Um economista de Pedrógão Grande está a construir um edifício com características neo-medievais para instalar o Museu da República e Maçonaria, com base num acervo de centenas de peças raras.

Aires Henriques quer associar ao seu projecto de turismo rural Villa Isaura, na aldeia de Troviscais, uma unidade museológica que constitua “um pólo de referência política, cultural e histórica dos valores da igualdade, da liberdade e fraternidade universais”. Várias colecções e temas integram o espólio, que abrange o período entre o Ultimato Inglês, em 1890, que marca a ascensão do republicanismo face à Monarquia, e o Estado Novo, passando pela I República, as primeiras revoltas contra Salazar e a II Guerra Mundial.
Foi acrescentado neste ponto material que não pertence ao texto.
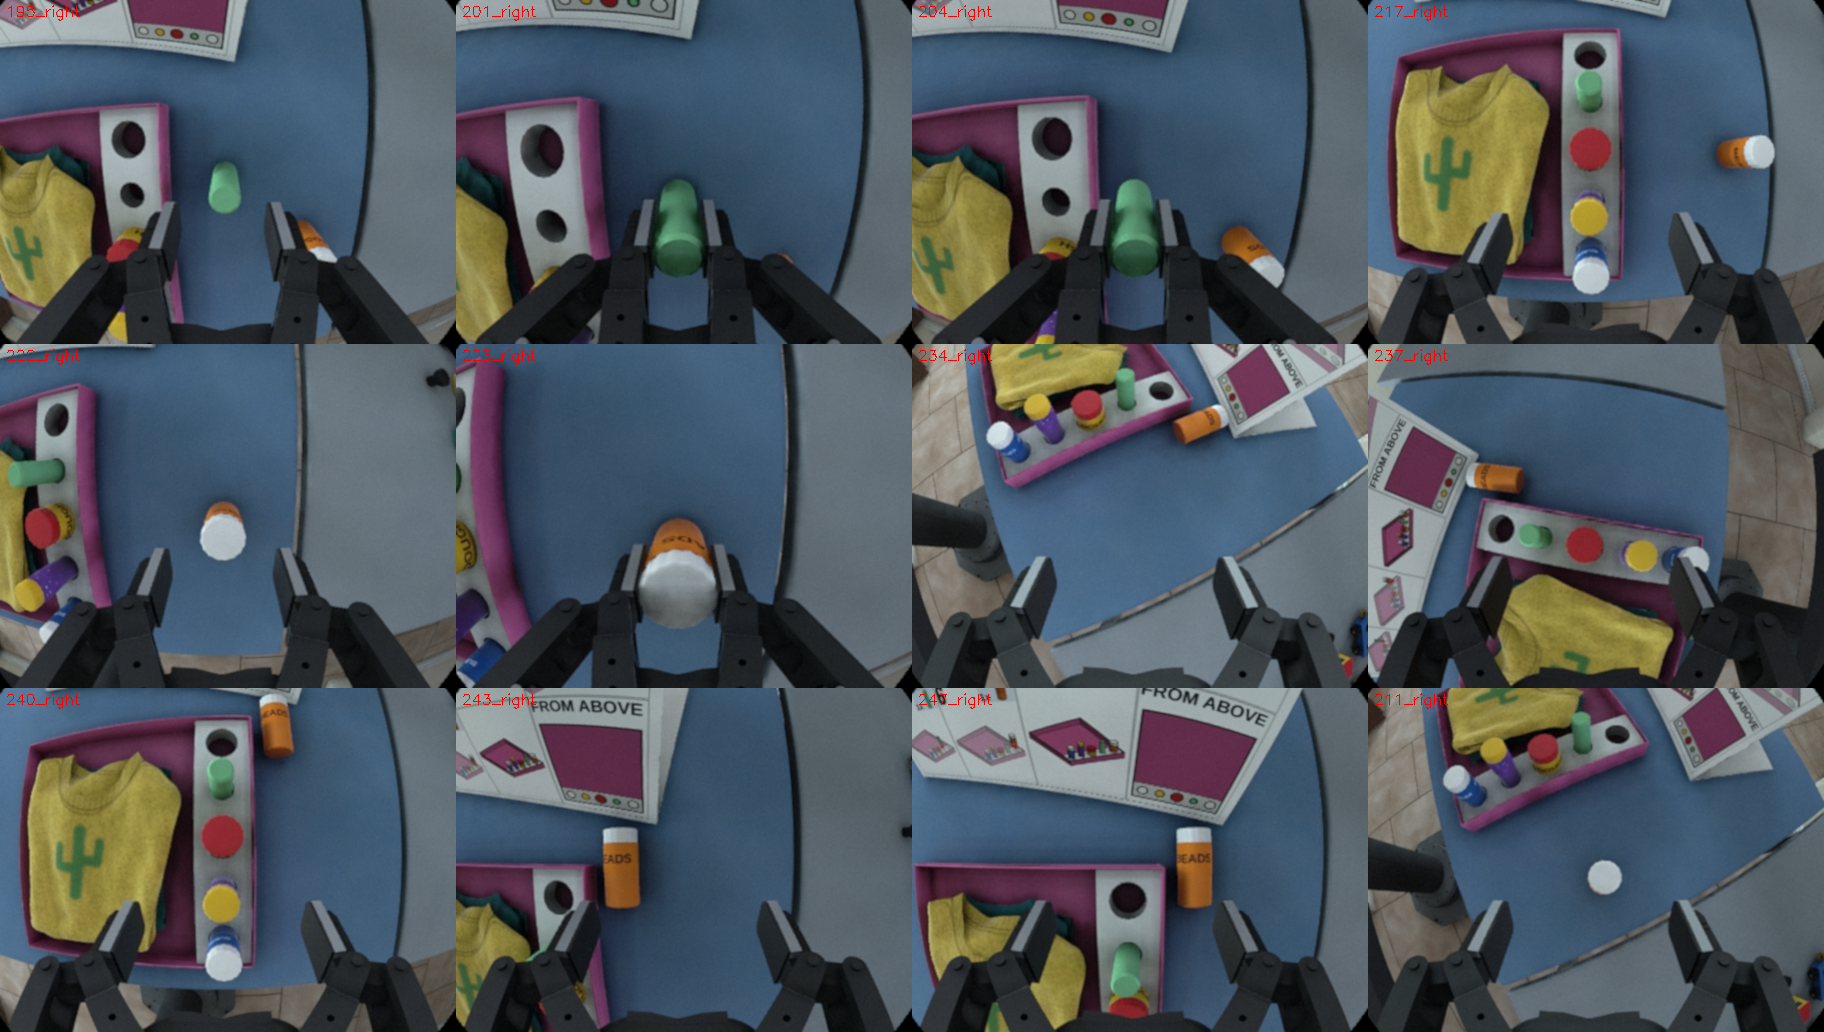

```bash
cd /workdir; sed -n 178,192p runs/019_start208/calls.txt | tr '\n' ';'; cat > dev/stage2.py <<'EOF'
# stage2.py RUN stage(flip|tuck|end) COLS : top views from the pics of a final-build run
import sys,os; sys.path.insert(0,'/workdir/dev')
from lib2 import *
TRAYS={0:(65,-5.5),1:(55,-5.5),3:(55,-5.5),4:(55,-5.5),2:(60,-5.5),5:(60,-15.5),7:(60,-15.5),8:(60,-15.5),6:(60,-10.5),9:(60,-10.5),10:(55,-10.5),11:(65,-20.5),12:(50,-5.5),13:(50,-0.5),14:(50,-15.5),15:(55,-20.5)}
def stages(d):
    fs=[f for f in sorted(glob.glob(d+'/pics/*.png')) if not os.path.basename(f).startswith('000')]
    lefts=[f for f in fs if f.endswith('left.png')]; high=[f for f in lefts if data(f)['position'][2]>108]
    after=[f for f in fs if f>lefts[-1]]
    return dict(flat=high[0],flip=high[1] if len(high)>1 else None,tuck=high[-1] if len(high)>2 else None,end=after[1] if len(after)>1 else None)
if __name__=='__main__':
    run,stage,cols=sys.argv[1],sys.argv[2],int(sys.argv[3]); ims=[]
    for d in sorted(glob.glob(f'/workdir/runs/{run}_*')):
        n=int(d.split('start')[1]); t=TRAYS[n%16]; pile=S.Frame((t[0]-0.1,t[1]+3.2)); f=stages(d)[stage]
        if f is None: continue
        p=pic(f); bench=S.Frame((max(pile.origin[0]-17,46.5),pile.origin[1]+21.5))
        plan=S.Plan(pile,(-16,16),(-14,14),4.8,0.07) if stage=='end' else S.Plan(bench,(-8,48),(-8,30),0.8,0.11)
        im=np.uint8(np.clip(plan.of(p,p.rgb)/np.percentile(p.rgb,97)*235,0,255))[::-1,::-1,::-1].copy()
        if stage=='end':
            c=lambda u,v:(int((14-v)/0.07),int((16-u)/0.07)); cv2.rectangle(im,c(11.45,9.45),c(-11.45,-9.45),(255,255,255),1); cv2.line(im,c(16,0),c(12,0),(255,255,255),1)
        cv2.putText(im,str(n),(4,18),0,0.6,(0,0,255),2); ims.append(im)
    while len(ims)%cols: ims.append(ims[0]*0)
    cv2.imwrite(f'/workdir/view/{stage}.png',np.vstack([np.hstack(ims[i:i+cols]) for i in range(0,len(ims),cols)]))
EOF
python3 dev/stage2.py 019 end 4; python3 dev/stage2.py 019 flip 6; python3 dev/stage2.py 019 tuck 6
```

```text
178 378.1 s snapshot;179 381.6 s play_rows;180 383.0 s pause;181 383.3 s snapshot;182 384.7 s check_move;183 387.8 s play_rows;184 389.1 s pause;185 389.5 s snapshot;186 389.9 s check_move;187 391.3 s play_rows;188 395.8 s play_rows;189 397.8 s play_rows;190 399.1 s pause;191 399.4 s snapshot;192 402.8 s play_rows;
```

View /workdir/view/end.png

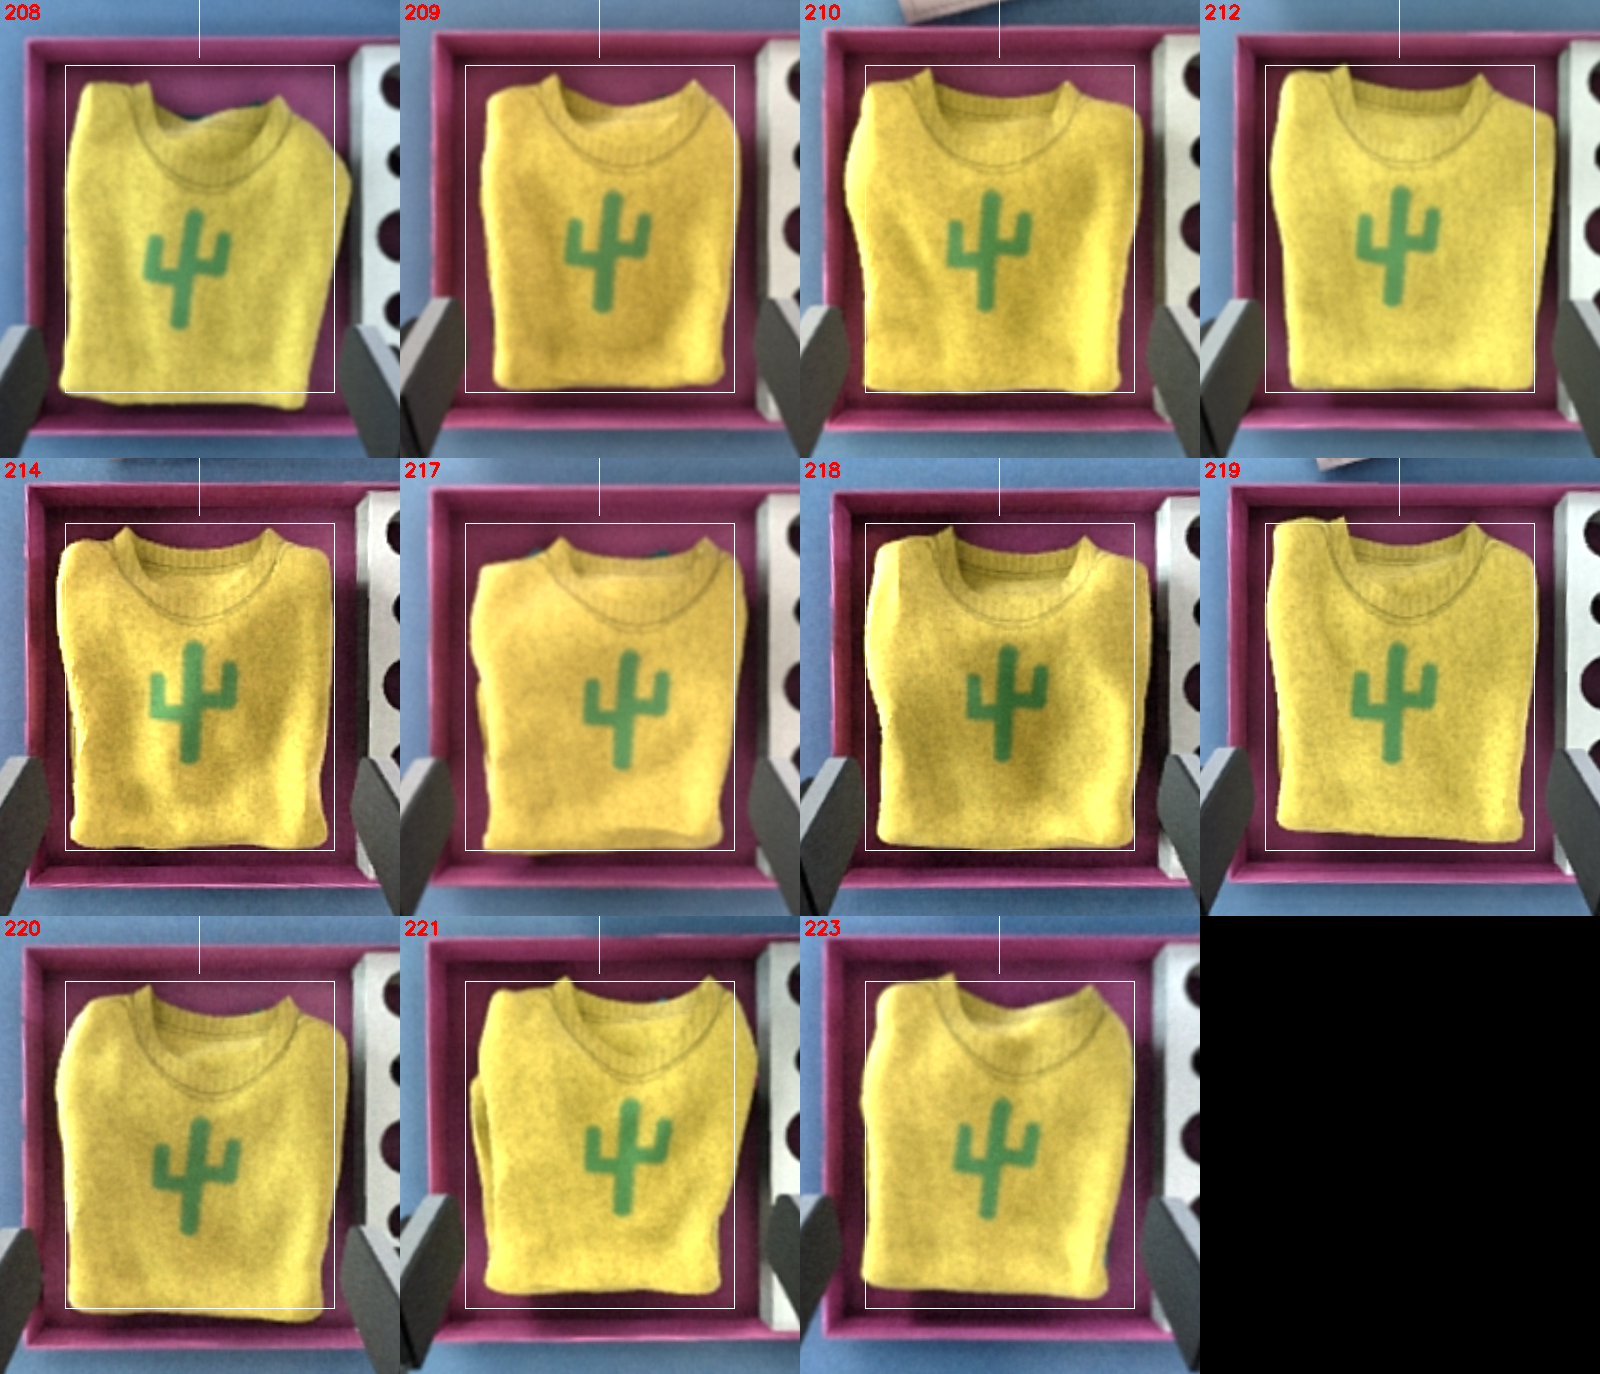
Enquanto percorria o país de Norte a Sul como inspector do Ministério da Agricultura, Aires Henriques, de 62 anos, agora aposentado, foi juntando peças diversas, com destaque para adereços, documentos e instrumentos maçónicos ou identificados com a República. Ao todo, são centenas de objectos do quotidiano, como estatuetas, pratos e outras peças de cerâmica, relógios, cartazes, postais ilustrados, fotografias de dirigentes políticos, jóias, espadas, livros raros, caricaturas e ilustrações.

“Houve todo o meu interesse em não deixar morrer este espólio nas arcas e nas vitrinas”, declara à agência Lusa Aires Henriques, que pretende colaborar com as instituições envolvidas ao longo do ano nas comemorações do centenário da implantação da República. Ao abrigo de um protocolo, já disponibilizou 180 peças ao Museu da Presidência da República. “Esta é uma colecção de gente humilde, mas também do que foi possível juntar ao longo destes anos”, afirma. Ao longo de quase 25 anos, “as viagens levaram-me a conhecer a realidade deste país, a repressão e a limitação das liberdades” durante o Estado Novo, refere. “Deste modo, fui também formando o meu espírito democrático e participativo”, conta, ao folhear um álbum de fotos de presos políticos dos anos 30, bem como dos primeiros deportados para as ilhas dos Açores (Angra do Heroísmo) e Cabo Verde (Tarrafal). Presidente da Casa de Pedrógão Grande em Lisboa e autor de vários estudos locais na área cultural, Aires Henriques idealiza um Museu da República e Maçonaria como “projecto aberto à comunidade”.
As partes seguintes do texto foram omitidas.